Jemma knows that Fiz thinks she doesn't see, but she does. How cold and distant he is, the way he avoids her in his free time. How when they work in the lab, three feet apart, it's the longest distance between them. His smiles are strained and more grimaces than anything. She's hurting him, and she can't stand that. So she distances herself from him, or she tries.

It's for the best, she tells herself.

But yet, she longs for the companionship they used to have, late nights in the lab, talking about anything and everything.

/

She can't have that anymore.

She gave that up.

/

Jemma's supposed to be a scientist, and yet she can't figure out why, the one thing she can't see, after everything she's done to him, why he helps. Why he looked her in the eye after she broke and finally told him the truth, and promised they'd get Will back. Why he stays, why he still cares.

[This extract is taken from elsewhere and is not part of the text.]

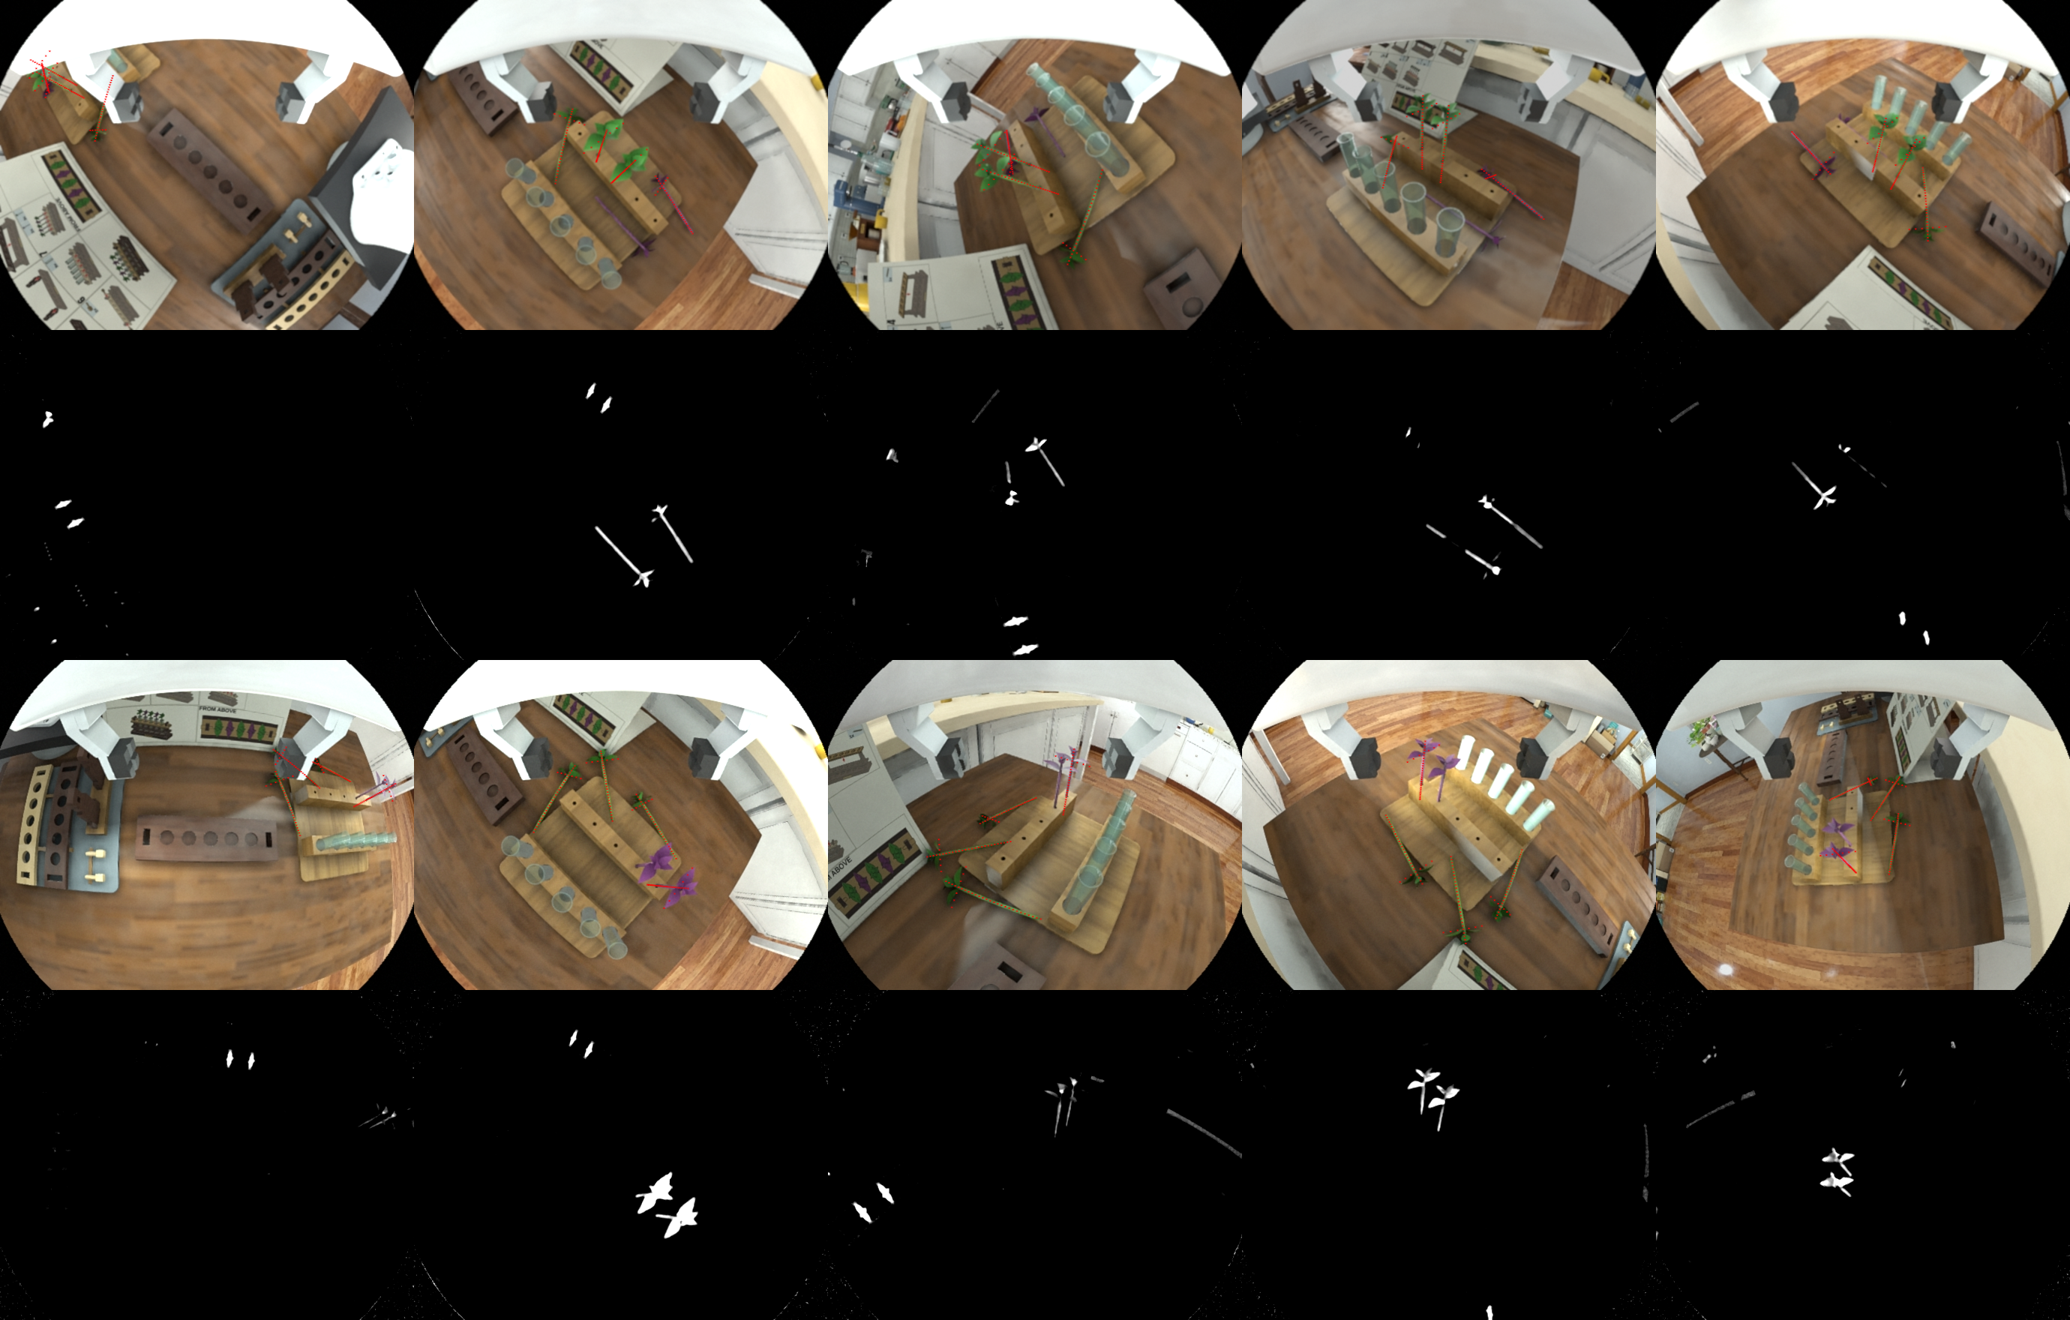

He felt something for her, Jemma is sure of it, and she broke his heart, so why is he still around?

/

She doesn't tell him- or anyone that this is the worst torture, that this hurts so bad. To save one man means to break another. To save Will, the one who saved her and kept her alive and sane on the godforsaken planet. Or Fiz, her friend, her lab partner, her everything. Jemma chose, and she's breaking Fiz.

/

The others look at Fiz with pity. But she's not missing anything, she see's him, because she knows him so well.

She doesn't hear him crying in his room at night.

She doesn't see him sit down in the lab, staring at equations and schematics, trying to forget but at the same time wondering, what if?

She doesn't see his heart break.

She doesn't see that he still loves her.

/

He won't know that this is tearing her apart.